Capilla del Cristo in Old San Juan, constructed in 1753, exemplifies how specific sacred sites maintain devotional significance regardless of broader secularization trends. The chapel occupies a site where, according to tradition, a rider in a 1753 horse race plunged over the city wall toward the harbor below, prompting construction of the chapel in thanksgiving for his survival or in memorial for his death (accounts vary). Pilgrims leave written petitions and offerings at the silver altar, accumulating objects including photographs, jewelry, and medical braces. The practice continues weekly despite the chapel's location within the heavily touristed Old San Juan district.
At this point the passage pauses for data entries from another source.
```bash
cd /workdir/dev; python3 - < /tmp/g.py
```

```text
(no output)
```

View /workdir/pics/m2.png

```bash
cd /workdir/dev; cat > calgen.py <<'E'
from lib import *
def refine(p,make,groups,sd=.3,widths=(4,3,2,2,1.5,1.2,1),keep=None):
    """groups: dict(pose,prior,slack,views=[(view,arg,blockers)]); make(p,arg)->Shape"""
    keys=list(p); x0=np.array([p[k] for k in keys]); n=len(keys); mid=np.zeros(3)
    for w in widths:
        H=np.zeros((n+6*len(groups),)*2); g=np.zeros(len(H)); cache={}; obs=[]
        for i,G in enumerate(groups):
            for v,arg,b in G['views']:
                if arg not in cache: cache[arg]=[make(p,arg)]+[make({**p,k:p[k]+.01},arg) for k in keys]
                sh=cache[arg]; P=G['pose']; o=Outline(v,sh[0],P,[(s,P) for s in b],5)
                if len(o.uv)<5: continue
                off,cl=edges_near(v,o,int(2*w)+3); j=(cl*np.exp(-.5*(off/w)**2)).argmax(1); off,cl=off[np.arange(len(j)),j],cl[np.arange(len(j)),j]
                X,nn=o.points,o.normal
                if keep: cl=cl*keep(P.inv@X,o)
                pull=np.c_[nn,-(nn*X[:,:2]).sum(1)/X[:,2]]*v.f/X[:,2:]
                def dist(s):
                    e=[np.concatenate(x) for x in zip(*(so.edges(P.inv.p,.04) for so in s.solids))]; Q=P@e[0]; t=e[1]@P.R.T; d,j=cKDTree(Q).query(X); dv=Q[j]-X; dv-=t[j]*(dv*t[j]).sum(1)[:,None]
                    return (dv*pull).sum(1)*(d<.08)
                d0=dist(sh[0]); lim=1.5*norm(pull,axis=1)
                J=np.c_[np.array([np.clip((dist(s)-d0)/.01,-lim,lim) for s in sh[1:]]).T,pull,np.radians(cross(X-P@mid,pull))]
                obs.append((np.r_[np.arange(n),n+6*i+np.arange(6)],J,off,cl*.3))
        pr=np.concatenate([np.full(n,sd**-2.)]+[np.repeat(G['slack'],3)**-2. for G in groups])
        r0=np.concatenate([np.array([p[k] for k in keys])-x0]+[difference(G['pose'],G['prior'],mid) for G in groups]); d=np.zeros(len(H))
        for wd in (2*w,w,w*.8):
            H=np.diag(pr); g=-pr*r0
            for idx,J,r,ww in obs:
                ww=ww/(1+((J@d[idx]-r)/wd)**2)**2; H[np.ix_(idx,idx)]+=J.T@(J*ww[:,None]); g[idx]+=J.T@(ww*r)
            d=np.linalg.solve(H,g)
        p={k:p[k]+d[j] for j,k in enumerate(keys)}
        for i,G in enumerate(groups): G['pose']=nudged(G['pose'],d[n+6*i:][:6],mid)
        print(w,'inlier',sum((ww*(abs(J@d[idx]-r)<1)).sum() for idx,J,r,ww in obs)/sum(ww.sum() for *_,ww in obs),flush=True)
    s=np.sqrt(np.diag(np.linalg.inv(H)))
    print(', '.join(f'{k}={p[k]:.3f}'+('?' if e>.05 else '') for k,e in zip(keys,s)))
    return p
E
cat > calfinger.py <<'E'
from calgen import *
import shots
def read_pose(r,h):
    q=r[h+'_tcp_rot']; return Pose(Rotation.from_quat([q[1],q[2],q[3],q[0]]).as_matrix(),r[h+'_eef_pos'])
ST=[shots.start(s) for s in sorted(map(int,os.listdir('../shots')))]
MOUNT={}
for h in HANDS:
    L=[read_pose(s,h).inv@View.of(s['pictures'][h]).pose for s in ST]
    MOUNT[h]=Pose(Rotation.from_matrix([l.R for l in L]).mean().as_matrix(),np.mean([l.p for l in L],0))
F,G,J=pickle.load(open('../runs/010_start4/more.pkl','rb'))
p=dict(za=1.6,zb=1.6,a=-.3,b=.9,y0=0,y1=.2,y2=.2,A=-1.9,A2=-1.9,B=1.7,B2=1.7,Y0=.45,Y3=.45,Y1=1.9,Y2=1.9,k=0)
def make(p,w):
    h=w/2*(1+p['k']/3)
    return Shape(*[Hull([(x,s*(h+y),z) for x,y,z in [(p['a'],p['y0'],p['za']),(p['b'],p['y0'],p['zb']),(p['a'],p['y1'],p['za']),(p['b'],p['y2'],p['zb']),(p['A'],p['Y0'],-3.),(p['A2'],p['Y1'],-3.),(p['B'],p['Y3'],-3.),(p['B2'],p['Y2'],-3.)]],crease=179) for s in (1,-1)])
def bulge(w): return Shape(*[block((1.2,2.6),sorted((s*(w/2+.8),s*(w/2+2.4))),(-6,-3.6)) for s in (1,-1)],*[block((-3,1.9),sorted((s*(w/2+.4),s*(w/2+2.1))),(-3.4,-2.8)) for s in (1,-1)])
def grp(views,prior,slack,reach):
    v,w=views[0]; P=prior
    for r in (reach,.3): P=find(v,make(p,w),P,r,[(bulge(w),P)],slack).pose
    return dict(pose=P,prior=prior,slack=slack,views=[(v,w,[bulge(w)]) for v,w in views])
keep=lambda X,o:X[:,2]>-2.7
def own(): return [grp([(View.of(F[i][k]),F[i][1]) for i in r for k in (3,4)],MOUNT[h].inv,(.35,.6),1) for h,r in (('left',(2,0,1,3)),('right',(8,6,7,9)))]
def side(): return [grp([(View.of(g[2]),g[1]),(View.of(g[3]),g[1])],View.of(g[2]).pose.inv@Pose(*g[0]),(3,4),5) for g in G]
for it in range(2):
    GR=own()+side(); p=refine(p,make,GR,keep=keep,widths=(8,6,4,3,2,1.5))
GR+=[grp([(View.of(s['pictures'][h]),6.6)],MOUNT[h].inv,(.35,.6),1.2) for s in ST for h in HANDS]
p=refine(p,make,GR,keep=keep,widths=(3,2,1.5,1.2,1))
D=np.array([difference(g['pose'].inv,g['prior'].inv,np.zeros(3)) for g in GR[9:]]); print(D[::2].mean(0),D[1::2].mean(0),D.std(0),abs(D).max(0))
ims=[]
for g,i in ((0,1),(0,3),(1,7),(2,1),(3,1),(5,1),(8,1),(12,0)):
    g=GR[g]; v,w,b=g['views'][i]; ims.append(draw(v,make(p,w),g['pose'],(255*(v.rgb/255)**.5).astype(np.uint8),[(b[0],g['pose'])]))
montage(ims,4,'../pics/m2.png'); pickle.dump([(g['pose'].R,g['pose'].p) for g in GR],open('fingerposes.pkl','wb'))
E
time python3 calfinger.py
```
Santuario de la Virgen del Carmen in Sabana Grande attracts pilgrims particularly around the Virgin of Carmen feast day on July 16, with devotees traveling from across the island for Mass and to leave petitions. The site gained prominence in 1899 when three children reported Marian apparitions, though the Catholic Church never officially recognized these as authentic supernatural events. The Archdiocese permits devotion while maintaining official neutrality on the apparitions' nature.